Los bonos estadounidenses en manos de Pekí­n alcanzaron los 681.900 millones de dólares en diciembre, según el departamento del Tesoro de EEUU, 118.000 millones por delante de Tokio.

Para lograr crecer al 8%, Wen ha anunciado que existen un nuevo plan de estí­mulo "y munición reservada" para ponerse en marcha en cualquier momento si el deterioro económico continúa. "Es necesario marcar un objetivo de crecimiento, aunque no sea fácil lograrlo. Lo mismo que un barco necesita una brújula para navegar. Saber hacia donde queremos ir", ha enfatizado.

Sobre el impulso al consumo interno, el primer ministro ha destacado el potencial de mercado que representan 900 millones de personas, de una población de 1.300 millones, que vive en el campo, y que pueden llegar a ser un mayor mercado que el de EEUU o la UE. "Además de mano de obra abundante, China cuenta con talentos competitivos. Hoy tenemos problemas de empleo, pero los recursos humanos serán a la larga ventajosos para el desarrollo", ha defendido.

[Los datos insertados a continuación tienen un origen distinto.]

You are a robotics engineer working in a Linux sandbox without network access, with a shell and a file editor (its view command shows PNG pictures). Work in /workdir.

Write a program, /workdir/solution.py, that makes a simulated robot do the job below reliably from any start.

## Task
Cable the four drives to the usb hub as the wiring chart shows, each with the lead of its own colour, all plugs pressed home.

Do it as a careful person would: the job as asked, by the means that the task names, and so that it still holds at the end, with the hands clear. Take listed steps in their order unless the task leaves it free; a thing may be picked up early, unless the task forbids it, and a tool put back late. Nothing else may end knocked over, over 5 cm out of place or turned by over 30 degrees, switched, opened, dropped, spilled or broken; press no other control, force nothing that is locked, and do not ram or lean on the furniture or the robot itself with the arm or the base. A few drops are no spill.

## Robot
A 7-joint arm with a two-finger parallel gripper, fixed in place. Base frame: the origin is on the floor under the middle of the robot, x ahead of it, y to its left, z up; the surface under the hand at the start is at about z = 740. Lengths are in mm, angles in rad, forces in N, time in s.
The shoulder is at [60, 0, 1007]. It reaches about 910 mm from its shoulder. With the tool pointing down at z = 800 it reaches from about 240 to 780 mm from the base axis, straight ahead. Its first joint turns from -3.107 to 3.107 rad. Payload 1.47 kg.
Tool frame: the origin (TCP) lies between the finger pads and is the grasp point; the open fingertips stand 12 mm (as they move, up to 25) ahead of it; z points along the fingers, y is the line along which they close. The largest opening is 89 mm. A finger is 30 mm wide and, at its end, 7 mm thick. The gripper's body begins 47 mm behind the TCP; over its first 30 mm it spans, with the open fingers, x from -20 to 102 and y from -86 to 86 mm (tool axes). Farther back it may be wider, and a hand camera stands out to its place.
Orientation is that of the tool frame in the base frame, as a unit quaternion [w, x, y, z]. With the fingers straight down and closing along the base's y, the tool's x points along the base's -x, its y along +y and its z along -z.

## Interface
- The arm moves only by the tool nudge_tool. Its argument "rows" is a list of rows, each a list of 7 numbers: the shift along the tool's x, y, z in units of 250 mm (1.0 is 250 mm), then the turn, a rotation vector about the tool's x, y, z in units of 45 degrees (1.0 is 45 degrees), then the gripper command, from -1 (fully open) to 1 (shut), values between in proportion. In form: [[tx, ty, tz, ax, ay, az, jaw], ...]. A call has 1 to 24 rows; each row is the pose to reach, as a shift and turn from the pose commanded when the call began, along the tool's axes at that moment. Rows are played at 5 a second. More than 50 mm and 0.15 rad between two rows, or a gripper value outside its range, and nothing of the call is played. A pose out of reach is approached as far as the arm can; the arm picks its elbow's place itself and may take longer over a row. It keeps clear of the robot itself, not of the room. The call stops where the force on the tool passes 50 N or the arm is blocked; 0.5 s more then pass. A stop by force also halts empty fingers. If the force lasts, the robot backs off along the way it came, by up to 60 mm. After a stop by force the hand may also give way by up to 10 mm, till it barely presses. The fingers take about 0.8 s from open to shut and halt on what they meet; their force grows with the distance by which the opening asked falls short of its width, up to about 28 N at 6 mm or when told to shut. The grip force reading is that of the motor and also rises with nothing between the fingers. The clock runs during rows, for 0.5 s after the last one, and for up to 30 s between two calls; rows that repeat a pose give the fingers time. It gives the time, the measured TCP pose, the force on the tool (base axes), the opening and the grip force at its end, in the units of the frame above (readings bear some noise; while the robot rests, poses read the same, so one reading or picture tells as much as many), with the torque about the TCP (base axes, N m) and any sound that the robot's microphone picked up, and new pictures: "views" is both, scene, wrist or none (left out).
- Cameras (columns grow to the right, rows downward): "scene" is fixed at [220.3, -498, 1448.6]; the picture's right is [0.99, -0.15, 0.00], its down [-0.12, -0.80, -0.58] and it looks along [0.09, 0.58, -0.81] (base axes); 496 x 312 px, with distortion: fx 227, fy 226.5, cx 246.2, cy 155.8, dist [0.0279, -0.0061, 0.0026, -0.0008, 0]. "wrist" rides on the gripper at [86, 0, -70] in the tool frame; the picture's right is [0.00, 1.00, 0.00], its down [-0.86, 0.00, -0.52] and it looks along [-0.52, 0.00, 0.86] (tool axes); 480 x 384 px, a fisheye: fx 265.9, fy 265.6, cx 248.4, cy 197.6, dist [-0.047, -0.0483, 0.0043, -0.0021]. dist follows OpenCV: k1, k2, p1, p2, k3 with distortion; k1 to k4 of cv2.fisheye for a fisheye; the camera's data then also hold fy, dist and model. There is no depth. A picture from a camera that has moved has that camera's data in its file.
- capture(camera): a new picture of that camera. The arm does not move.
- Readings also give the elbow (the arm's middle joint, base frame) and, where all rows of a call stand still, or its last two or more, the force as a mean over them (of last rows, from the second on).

Wen ha señalado que las reformas de la economí­a china continuarán en la construcción de la "economí­a socialista de mercado" y dándole protagonismo a las fuerzas del mercado que animen también a la inversión privada para renovar industrias obsoletas. "Lo importante es que hagamos un buen trabajo y fortalecer la supervisión de las medidas", ha insistido aludiendo a la necesidad de evitar la corrupción.

En cuanto al aumento de la contribución china al Fondo Monetario Internacional (FMI) que le reclaman tanto desde EE UU como otras potencias mundiales, Wen se ha pronunciado a favor de que "todos asuman las responsabilidades conjuntamente conforme a sus cuotas". "El incremento por parte de cualquier paí­s debe ser considerado según la situación de cada nación y sobre la base del principio de voluntariedad", ha destacado. Sobre este punto, ha añadido que la estructura de la administración interna del organismo internacional debe reformarse para evitar riesgos financieros y de inversión, equilibrar los derechos y deberes y prestar más atención a los intereses de los paí­ses en ví­as de desarrollo.

El ministro chino de Relaciones Exteriores, Yang Jiechi, dijo que los asuntos tibetanos son exclusivamente asuntos internos de China, e instó a Estados Unidos (EEUU) a que deje de interferir en los asuntos internos de China a través del asunto del Tí­bet.
"Tí­bet es una parte inalienable del territorio chino y los asuntos tibetanos son exclusivamente asuntos internos de China", dijo Yang.

El ministro Yang expresó la enérgica oposición y la indignación vehemente por parte de China, frente las recientes declaraciones hechas por el Gobierno estadounidense y por la aprobación este miércoles por la Cámara de Representantes de EEUU de una resolución sobre el Tí­bet, la cual habí­a presentado un grupo de congresistas en contra de China.